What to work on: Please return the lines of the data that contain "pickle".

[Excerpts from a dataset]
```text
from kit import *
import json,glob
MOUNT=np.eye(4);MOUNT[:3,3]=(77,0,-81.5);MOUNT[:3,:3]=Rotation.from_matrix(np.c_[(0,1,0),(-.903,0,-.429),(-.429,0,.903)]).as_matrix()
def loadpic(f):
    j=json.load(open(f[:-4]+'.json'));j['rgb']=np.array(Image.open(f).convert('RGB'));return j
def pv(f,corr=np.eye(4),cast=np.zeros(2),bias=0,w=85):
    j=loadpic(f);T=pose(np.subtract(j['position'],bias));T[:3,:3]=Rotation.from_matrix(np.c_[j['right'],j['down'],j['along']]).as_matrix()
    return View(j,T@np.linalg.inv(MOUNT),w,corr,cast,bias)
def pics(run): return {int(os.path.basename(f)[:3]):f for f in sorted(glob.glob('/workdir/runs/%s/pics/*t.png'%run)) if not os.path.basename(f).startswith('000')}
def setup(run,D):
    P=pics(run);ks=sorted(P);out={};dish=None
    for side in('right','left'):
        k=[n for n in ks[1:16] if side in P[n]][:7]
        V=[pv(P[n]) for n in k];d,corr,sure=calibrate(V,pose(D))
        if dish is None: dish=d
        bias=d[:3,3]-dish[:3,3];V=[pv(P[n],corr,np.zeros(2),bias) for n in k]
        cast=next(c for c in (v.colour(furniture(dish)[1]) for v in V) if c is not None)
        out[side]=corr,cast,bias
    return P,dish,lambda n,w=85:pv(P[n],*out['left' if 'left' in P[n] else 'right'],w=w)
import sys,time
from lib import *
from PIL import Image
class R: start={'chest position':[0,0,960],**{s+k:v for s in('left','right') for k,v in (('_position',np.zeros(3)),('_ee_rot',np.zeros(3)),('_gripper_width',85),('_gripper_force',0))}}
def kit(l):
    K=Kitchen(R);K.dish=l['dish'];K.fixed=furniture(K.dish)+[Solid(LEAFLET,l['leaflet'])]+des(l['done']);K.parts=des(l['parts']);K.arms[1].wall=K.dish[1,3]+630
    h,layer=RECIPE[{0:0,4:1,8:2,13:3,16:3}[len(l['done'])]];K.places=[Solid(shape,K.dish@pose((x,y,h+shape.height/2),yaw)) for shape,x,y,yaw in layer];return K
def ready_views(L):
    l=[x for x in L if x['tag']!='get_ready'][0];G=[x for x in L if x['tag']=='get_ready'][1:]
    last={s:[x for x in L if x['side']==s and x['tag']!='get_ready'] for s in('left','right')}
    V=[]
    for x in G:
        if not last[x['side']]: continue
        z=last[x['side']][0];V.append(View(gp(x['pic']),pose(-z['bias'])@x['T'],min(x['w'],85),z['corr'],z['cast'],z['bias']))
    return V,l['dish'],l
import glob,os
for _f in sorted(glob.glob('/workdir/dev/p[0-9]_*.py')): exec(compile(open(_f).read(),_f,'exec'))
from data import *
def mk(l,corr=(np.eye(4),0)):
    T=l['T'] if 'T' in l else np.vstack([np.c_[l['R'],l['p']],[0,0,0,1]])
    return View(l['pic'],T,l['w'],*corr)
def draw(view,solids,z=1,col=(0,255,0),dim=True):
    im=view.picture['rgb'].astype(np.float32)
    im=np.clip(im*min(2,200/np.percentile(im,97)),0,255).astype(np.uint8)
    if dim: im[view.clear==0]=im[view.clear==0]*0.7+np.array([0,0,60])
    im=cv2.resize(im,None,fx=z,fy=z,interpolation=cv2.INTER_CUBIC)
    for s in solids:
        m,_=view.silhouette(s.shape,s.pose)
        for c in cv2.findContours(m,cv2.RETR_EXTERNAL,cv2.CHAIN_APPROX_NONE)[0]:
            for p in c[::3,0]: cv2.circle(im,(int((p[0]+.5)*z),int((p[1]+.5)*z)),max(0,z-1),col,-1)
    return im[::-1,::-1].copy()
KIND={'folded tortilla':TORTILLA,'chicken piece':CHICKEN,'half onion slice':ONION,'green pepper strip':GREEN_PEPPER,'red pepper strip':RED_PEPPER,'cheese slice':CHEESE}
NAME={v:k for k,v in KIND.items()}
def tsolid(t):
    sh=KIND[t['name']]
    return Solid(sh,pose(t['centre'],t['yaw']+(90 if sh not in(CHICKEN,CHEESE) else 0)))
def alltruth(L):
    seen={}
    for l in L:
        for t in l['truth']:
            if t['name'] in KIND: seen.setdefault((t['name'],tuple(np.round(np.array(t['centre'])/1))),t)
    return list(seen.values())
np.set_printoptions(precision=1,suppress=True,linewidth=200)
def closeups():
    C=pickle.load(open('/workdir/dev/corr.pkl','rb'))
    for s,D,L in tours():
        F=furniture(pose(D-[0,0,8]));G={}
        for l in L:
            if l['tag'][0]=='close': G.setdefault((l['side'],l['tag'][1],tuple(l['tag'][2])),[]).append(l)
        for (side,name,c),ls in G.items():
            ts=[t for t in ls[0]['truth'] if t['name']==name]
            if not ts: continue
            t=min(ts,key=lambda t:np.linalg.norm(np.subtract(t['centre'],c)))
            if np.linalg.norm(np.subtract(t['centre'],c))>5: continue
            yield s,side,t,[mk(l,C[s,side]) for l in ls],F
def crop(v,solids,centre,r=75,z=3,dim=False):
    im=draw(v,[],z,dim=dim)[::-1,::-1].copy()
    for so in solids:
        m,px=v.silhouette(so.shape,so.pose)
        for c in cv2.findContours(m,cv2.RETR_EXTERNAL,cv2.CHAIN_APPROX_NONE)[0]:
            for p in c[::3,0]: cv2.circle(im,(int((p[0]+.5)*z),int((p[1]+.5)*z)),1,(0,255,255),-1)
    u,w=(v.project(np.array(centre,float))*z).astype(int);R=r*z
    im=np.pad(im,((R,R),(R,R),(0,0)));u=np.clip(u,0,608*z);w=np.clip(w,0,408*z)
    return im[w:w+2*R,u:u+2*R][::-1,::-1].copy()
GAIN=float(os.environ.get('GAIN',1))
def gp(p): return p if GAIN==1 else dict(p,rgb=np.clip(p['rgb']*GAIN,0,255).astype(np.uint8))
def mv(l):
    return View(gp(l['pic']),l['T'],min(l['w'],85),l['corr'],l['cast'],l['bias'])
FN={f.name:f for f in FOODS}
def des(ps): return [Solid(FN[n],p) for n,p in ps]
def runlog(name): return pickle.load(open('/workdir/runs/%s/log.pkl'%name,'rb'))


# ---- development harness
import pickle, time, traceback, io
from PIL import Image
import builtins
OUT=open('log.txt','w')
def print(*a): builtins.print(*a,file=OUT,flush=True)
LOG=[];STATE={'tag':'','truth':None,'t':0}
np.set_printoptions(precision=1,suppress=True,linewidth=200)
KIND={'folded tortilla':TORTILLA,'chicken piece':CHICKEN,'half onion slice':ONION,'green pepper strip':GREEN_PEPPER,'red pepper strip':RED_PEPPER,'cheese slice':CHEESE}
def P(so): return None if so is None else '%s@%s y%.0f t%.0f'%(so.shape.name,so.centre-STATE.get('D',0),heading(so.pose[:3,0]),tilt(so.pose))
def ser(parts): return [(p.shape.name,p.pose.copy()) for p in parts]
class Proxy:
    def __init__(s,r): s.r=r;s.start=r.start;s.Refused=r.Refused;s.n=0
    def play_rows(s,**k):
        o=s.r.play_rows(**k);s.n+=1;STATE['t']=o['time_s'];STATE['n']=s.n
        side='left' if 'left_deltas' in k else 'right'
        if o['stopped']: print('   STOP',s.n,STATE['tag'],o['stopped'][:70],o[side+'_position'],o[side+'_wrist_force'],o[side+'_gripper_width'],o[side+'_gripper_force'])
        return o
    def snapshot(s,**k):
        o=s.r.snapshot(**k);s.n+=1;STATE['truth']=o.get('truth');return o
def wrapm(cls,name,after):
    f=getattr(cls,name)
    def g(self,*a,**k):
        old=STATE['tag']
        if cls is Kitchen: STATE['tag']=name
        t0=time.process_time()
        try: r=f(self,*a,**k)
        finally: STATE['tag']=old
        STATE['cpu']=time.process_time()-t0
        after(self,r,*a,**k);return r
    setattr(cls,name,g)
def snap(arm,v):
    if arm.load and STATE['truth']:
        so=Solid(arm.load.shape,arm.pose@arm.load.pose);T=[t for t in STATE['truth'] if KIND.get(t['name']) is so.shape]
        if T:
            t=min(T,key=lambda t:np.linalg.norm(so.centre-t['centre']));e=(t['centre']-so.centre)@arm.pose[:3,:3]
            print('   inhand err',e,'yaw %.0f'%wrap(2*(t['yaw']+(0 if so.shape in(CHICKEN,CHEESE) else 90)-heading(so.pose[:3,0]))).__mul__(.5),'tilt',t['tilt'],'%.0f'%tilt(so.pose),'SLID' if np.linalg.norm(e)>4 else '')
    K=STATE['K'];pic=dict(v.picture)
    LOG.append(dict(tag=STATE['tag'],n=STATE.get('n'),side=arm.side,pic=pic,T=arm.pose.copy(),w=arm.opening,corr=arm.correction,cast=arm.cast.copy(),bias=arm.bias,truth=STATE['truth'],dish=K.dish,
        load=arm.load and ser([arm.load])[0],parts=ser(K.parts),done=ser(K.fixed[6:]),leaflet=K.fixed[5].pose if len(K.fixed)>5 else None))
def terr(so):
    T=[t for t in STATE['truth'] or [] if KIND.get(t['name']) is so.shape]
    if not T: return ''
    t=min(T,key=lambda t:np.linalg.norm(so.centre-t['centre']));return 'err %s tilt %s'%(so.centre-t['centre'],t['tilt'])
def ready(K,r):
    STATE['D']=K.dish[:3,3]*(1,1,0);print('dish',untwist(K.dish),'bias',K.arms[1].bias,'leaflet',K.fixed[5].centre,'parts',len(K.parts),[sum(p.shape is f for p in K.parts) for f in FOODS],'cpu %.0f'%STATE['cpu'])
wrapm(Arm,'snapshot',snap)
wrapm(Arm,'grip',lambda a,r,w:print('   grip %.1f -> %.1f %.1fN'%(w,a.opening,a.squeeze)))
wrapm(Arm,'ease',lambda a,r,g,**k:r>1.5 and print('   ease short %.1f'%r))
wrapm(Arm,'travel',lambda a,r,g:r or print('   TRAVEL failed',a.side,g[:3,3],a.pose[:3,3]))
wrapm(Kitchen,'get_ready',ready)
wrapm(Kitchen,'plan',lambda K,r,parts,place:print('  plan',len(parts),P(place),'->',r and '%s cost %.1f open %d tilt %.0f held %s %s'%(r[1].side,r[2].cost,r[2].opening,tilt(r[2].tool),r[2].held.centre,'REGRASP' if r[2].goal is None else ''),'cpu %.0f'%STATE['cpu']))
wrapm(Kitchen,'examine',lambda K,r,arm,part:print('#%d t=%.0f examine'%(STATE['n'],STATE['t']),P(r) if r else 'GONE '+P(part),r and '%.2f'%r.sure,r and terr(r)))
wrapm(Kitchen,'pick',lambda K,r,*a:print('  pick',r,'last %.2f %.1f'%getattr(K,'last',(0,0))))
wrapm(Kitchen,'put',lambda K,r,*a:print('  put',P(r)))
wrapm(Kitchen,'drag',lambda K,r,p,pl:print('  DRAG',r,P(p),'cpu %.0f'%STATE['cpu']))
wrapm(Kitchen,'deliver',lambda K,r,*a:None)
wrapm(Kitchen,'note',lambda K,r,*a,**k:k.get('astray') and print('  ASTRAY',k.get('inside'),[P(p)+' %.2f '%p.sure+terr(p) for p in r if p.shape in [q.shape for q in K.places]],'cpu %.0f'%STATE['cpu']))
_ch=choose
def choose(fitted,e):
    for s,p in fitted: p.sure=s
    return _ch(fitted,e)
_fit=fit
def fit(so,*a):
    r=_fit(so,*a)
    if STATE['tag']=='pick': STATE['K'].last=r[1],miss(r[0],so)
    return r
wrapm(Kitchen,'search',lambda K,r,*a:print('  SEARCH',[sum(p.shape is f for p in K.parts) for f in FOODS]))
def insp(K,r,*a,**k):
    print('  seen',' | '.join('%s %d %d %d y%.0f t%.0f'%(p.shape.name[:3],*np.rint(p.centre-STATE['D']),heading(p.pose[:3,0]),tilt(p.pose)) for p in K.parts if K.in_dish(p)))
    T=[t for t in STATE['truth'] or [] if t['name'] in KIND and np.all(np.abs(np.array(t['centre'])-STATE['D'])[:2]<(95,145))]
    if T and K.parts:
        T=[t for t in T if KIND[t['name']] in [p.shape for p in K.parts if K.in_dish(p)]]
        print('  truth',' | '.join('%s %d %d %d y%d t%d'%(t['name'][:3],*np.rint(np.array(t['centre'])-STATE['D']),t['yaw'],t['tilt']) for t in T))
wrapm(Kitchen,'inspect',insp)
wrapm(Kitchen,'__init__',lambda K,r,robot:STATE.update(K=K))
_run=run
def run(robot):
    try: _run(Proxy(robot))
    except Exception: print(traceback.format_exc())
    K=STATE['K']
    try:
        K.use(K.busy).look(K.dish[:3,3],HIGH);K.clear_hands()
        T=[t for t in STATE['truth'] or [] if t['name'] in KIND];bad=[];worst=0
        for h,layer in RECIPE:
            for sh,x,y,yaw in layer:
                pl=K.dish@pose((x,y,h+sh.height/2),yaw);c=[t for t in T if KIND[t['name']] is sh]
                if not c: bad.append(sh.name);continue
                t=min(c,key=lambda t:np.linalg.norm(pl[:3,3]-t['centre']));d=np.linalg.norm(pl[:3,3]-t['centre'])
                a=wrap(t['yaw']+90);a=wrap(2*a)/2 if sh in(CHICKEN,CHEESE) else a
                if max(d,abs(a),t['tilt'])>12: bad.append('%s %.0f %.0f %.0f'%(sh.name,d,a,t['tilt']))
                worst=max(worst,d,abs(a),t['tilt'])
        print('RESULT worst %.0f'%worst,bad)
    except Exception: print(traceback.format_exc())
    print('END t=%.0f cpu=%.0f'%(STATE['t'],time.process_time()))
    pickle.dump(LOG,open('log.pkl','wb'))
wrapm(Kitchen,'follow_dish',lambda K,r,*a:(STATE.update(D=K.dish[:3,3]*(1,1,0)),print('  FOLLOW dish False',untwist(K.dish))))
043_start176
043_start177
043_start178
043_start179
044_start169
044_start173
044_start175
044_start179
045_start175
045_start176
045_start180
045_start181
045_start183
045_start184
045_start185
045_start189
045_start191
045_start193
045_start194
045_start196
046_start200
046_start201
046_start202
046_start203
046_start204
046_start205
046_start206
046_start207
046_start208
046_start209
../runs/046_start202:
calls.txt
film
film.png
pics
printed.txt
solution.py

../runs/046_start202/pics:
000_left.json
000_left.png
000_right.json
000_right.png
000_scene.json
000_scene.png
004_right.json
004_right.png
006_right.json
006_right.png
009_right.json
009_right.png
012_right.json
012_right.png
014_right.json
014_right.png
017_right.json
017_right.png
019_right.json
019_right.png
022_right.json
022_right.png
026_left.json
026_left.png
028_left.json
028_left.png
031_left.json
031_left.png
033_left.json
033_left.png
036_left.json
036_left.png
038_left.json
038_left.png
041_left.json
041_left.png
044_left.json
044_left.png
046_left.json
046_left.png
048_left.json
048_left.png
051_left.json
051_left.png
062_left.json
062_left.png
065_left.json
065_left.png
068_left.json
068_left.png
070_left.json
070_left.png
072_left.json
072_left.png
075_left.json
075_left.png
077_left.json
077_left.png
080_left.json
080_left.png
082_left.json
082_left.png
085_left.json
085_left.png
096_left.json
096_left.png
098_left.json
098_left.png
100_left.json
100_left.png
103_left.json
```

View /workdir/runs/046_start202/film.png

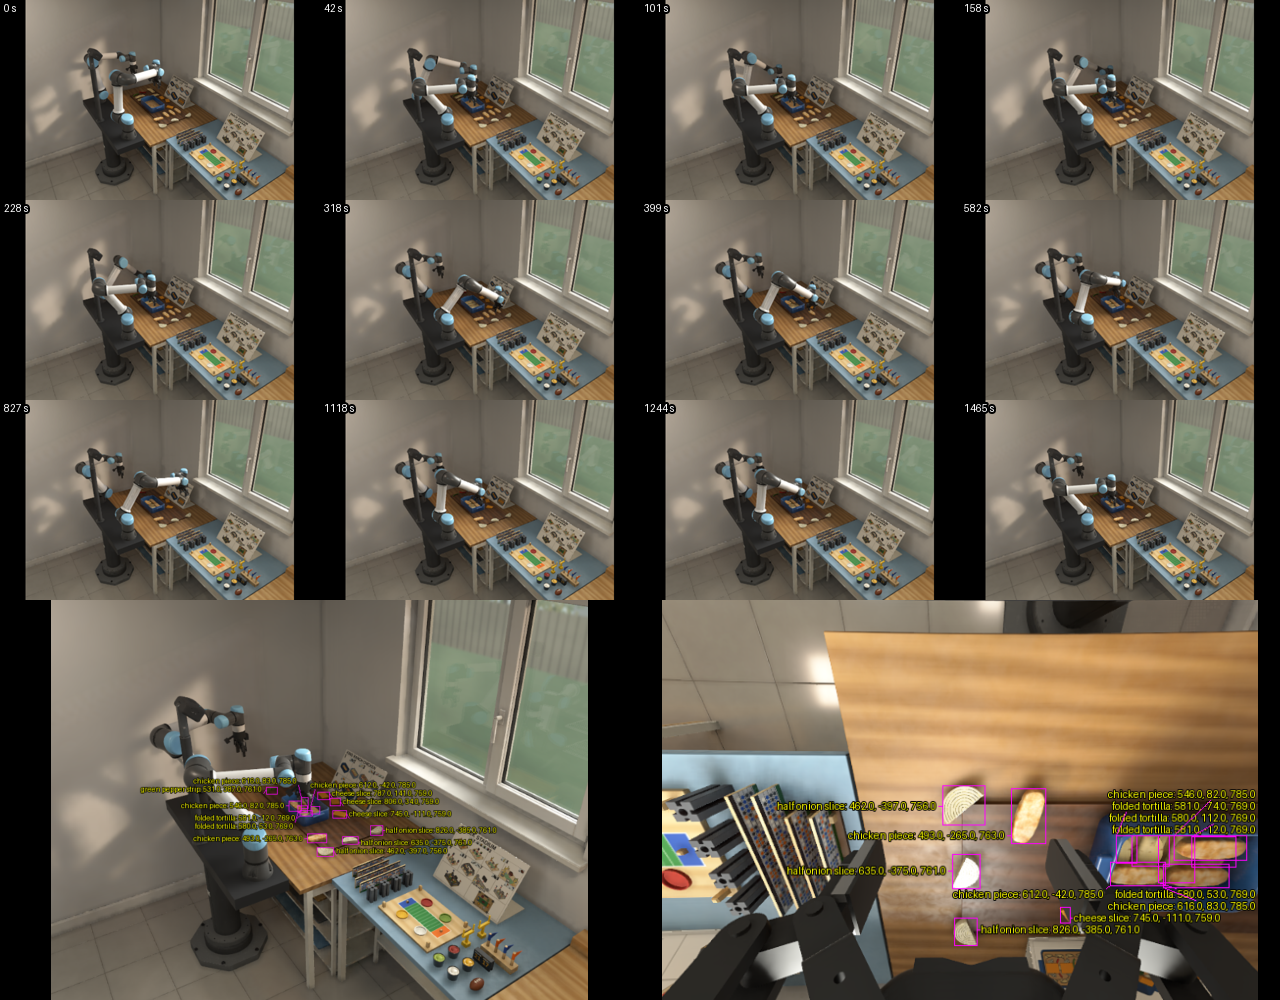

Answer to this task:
    C=pickle.load(open('/workdir/dev/corr.pkl','rb'))
def runlog(name): return pickle.load(open('/workdir/runs/%s/log.pkl'%name,'rb'))
import pickle, time, traceback, io
    pickle.dump(LOG,open('log.pkl','wb'))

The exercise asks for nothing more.